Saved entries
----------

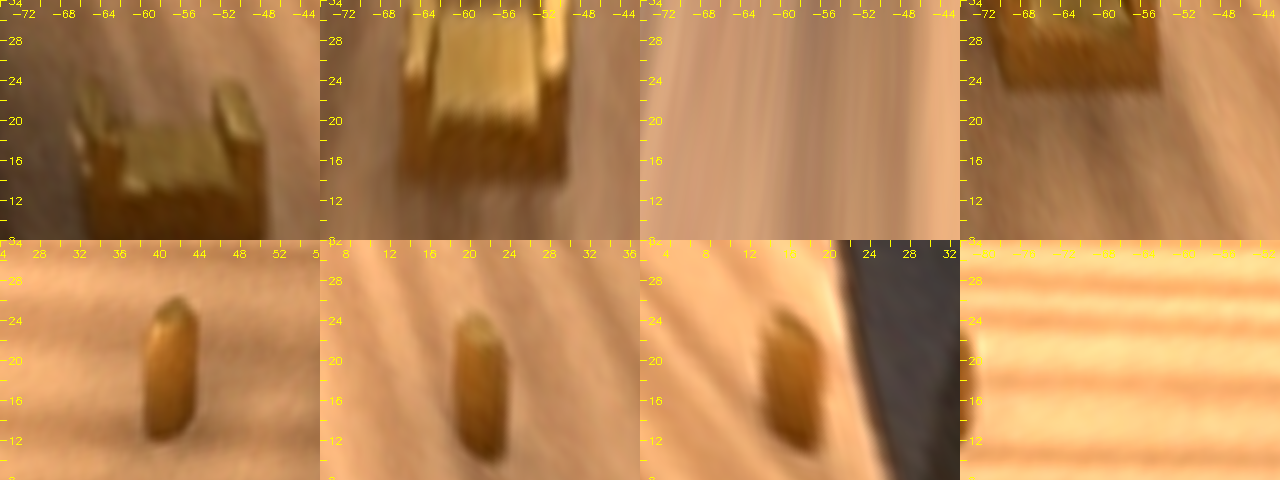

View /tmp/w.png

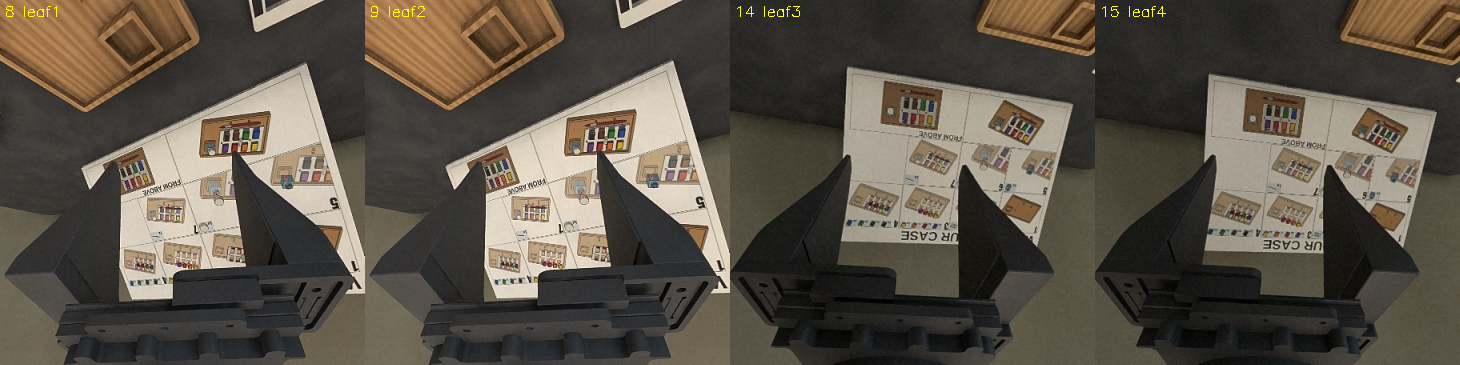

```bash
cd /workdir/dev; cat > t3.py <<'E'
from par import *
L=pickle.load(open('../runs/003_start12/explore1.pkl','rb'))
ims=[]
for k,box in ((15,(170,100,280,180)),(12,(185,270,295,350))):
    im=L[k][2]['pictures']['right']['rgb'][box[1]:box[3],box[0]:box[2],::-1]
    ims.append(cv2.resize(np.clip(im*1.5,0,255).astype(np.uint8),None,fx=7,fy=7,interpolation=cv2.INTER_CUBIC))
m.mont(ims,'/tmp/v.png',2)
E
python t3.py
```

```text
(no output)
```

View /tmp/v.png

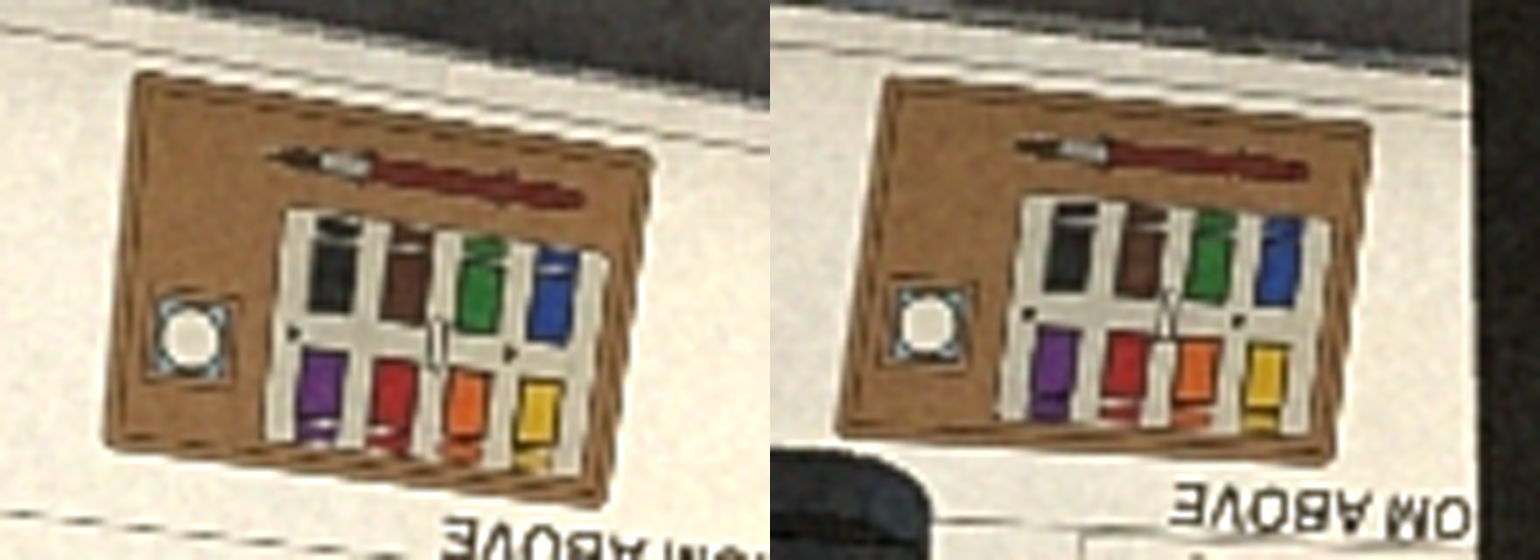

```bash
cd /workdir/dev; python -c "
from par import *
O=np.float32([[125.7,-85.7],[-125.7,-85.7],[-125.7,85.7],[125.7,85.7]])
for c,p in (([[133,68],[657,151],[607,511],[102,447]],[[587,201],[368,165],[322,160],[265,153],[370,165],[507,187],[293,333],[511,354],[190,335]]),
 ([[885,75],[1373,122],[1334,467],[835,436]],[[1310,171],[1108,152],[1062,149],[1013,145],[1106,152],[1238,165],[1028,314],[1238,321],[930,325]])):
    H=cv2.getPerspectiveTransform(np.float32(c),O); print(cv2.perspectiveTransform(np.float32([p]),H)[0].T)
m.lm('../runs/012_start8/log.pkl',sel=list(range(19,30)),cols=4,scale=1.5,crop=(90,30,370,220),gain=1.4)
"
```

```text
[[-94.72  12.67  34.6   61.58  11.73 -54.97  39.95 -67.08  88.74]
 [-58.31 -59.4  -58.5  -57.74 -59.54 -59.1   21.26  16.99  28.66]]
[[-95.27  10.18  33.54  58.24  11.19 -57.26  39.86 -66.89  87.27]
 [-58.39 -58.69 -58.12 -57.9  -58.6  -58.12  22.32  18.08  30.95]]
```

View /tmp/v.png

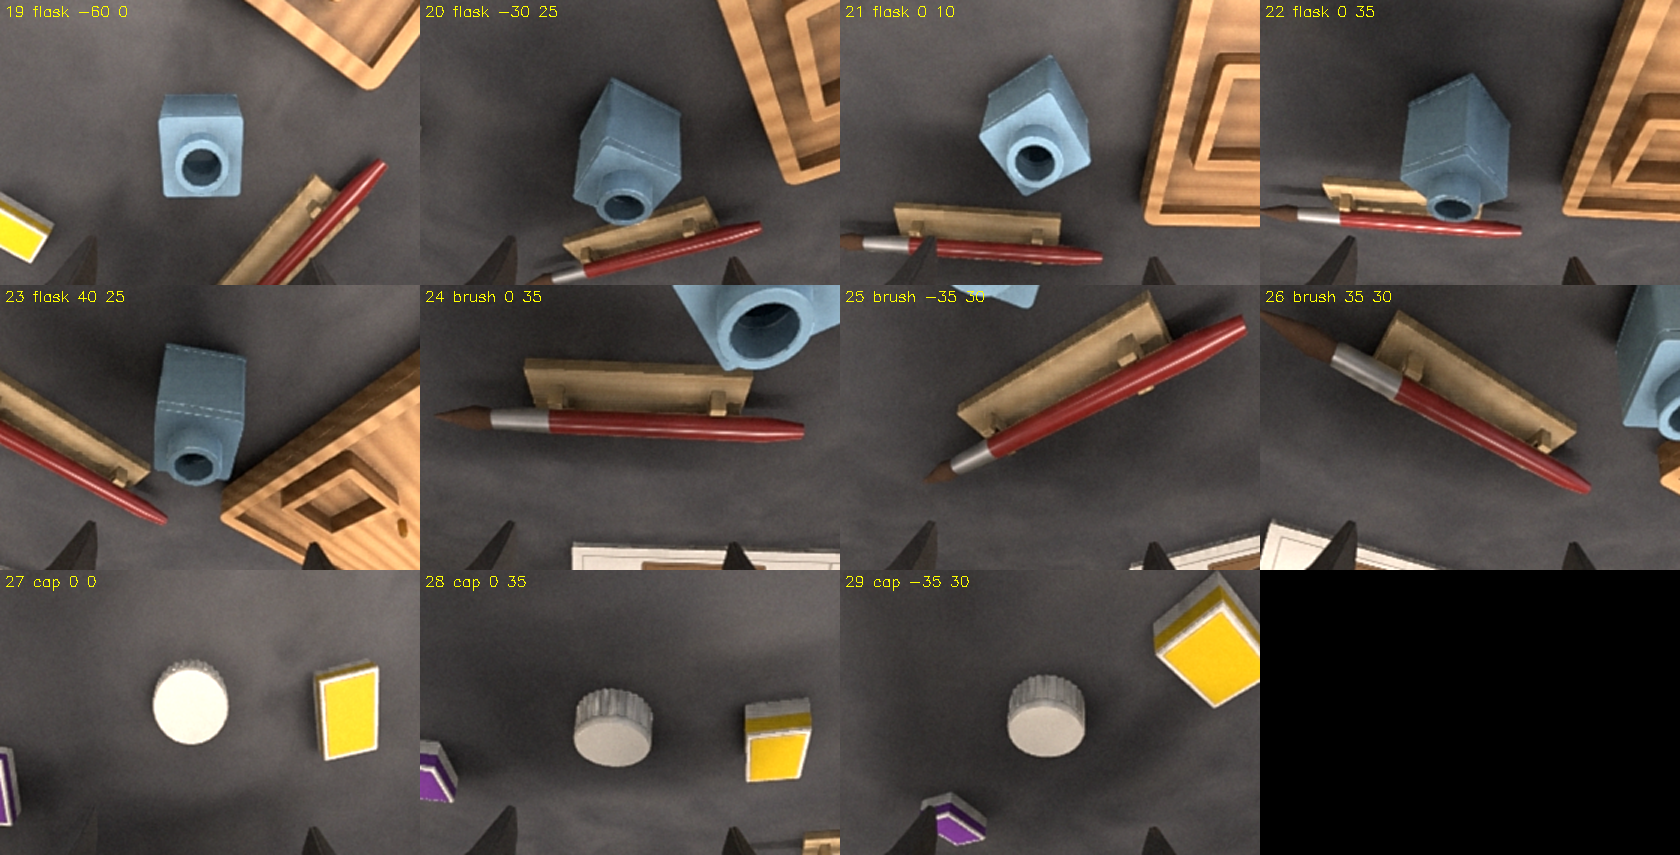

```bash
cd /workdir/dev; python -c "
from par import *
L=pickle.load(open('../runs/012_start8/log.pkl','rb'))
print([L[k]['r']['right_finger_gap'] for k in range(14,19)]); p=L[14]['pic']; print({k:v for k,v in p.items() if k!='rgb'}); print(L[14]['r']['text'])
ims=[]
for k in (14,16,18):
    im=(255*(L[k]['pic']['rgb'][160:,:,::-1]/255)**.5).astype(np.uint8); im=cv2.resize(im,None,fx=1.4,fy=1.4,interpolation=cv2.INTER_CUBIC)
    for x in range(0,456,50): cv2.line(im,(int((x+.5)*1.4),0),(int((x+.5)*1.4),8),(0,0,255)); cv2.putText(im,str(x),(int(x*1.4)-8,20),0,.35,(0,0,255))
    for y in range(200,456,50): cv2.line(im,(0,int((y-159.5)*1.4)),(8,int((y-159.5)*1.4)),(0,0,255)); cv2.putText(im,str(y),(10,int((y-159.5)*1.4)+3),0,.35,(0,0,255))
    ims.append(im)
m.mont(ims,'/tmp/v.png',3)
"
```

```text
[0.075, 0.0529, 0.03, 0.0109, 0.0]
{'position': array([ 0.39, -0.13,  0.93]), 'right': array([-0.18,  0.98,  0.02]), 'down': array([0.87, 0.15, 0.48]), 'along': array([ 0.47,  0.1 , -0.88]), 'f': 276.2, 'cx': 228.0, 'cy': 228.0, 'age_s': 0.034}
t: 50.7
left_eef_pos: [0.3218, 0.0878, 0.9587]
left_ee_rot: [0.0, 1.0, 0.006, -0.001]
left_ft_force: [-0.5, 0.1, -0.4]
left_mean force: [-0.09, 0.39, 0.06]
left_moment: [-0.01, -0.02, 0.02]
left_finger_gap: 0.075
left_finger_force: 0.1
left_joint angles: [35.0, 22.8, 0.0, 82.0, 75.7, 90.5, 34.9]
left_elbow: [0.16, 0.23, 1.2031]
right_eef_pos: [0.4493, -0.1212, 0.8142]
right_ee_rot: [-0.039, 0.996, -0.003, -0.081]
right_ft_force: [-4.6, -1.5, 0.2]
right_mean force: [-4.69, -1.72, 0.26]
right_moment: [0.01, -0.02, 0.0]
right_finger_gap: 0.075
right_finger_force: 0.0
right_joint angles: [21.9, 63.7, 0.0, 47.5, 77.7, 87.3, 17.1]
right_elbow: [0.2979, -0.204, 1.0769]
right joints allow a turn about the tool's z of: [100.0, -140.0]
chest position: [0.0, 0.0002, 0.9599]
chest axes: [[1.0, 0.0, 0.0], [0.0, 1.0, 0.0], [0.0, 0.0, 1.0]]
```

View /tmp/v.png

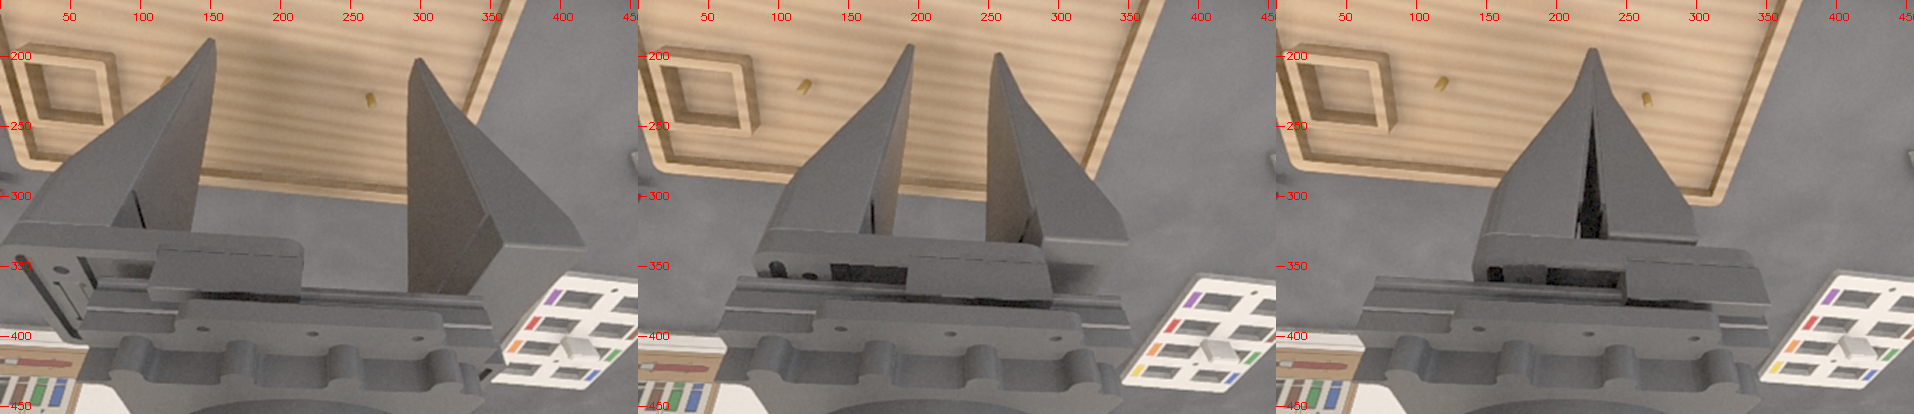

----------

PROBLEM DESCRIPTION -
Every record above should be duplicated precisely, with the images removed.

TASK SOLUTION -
View /tmp/w.png


```bash
cd /workdir/dev; cat > t3.py <<'E'
from par import *
L=pickle.load(open('../runs/003_start12/explore1.pkl','rb'))
ims=[]
for k,box in ((15,(170,100,280,180)),(12,(185,270,295,350))):
    im=L[k][2]['pictures']['right']['rgb'][box[1]:box[3],box[0]:box[2],::-1]
    ims.append(cv2.resize(np.clip(im*1.5,0,255).astype(np.uint8),None,fx=7,fy=7,interpolation=cv2.INTER_CUBIC))
m.mont(ims,'/tmp/v.png',2)
E
python t3.py
```

```text
(no output)
```

View /tmp/v.png


```bash
cd /workdir/dev; python -c "
from par import *
O=np.float32([[125.7,-85.7],[-125.7,-85.7],[-125.7,85.7],[125.7,85.7]])
for c,p in (([[133,68],[657,151],[607,511],[102,447]],[[587,201],[368,165],[322,160],[265,153],[370,165],[507,187],[293,333],[511,354],[190,335]]),
 ([[885,75],[1373,122],[1334,467],[835,436]],[[1310,171],[1108,152],[1062,149],[1013,145],[1106,152],[1238,165],[1028,314],[1238,321],[930,325]])):
    H=cv2.getPerspectiveTransform(np.float32(c),O); print(cv2.perspectiveTransform(np.float32([p]),H)[0].T)
m.lm('../runs/012_start8/log.pkl',sel=list(range(19,30)),cols=4,scale=1.5,crop=(90,30,370,220),gain=1.4)
"
```

```text
[[-94.72  12.67  34.6   61.58  11.73 -54.97  39.95 -67.08  88.74]
 [-58.31 -59.4  -58.5  -57.74 -59.54 -59.1   21.26  16.99  28.66]]
[[-95.27  10.18  33.54  58.24  11.19 -57.26  39.86 -66.89  87.27]
 [-58.39 -58.69 -58.12 -57.9  -58.6  -58.12  22.32  18.08  30.95]]
```

View /tmp/v.png


```bash
cd /workdir/dev; python -c "
from par import *
L=pickle.load(open('../runs/012_start8/log.pkl','rb'))
print([L[k]['r']['right_finger_gap'] for k in range(14,19)]); p=L[14]['pic']; print({k:v for k,v in p.items() if k!='rgb'}); print(L[14]['r']['text'])
ims=[]
for k in (14,16,18):
    im=(255*(L[k]['pic']['rgb'][160:,:,::-1]/255)**.5).astype(np.uint8); im=cv2.resize(im,None,fx=1.4,fy=1.4,interpolation=cv2.INTER_CUBIC)
    for x in range(0,456,50): cv2.line(im,(int((x+.5)*1.4),0),(int((x+.5)*1.4),8),(0,0,255)); cv2.putText(im,str(x),(int(x*1.4)-8,20),0,.35,(0,0,255))
    for y in range(200,456,50): cv2.line(im,(0,int((y-159.5)*1.4)),(8,int((y-159.5)*1.4)),(0,0,255)); cv2.putText(im,str(y),(10,int((y-159.5)*1.4)+3),0,.35,(0,0,255))
    ims.append(im)
m.mont(ims,'/tmp/v.png',3)
"
```

```text
[0.075, 0.0529, 0.03, 0.0109, 0.0]
{'position': array([ 0.39, -0.13,  0.93]), 'right': array([-0.18,  0.98,  0.02]), 'down': array([0.87, 0.15, 0.48]), 'along': array([ 0.47,  0.1 , -0.88]), 'f': 276.2, 'cx': 228.0, 'cy': 228.0, 'age_s': 0.034}
t: 50.7
left_eef_pos: [0.3218, 0.0878, 0.9587]
left_ee_rot: [0.0, 1.0, 0.006, -0.001]
left_ft_force: [-0.5, 0.1, -0.4]
left_mean force: [-0.09, 0.39, 0.06]
left_moment: [-0.01, -0.02, 0.02]
left_finger_gap: 0.075
left_finger_force: 0.1
left_joint angles: [35.0, 22.8, 0.0, 82.0, 75.7, 90.5, 34.9]
left_elbow: [0.16, 0.23, 1.2031]
right_eef_pos: [0.4493, -0.1212, 0.8142]
right_ee_rot: [-0.039, 0.996, -0.003, -0.081]
right_ft_force: [-4.6, -1.5, 0.2]
right_mean force: [-4.69, -1.72, 0.26]
right_moment: [0.01, -0.02, 0.0]
right_finger_gap: 0.075
right_finger_force: 0.0
right_joint angles: [21.9, 63.7, 0.0, 47.5, 77.7, 87.3, 17.1]
right_elbow: [0.2979, -0.204, 1.0769]
right joints allow a turn about the tool's z of: [100.0, -140.0]
chest position: [0.0, 0.0002, 0.9599]
chest axes: [[1.0, 0.0, 0.0], [0.0, 1.0, 0.0], [0.0, 0.0, 1.0]]
```

View /tmp/v.png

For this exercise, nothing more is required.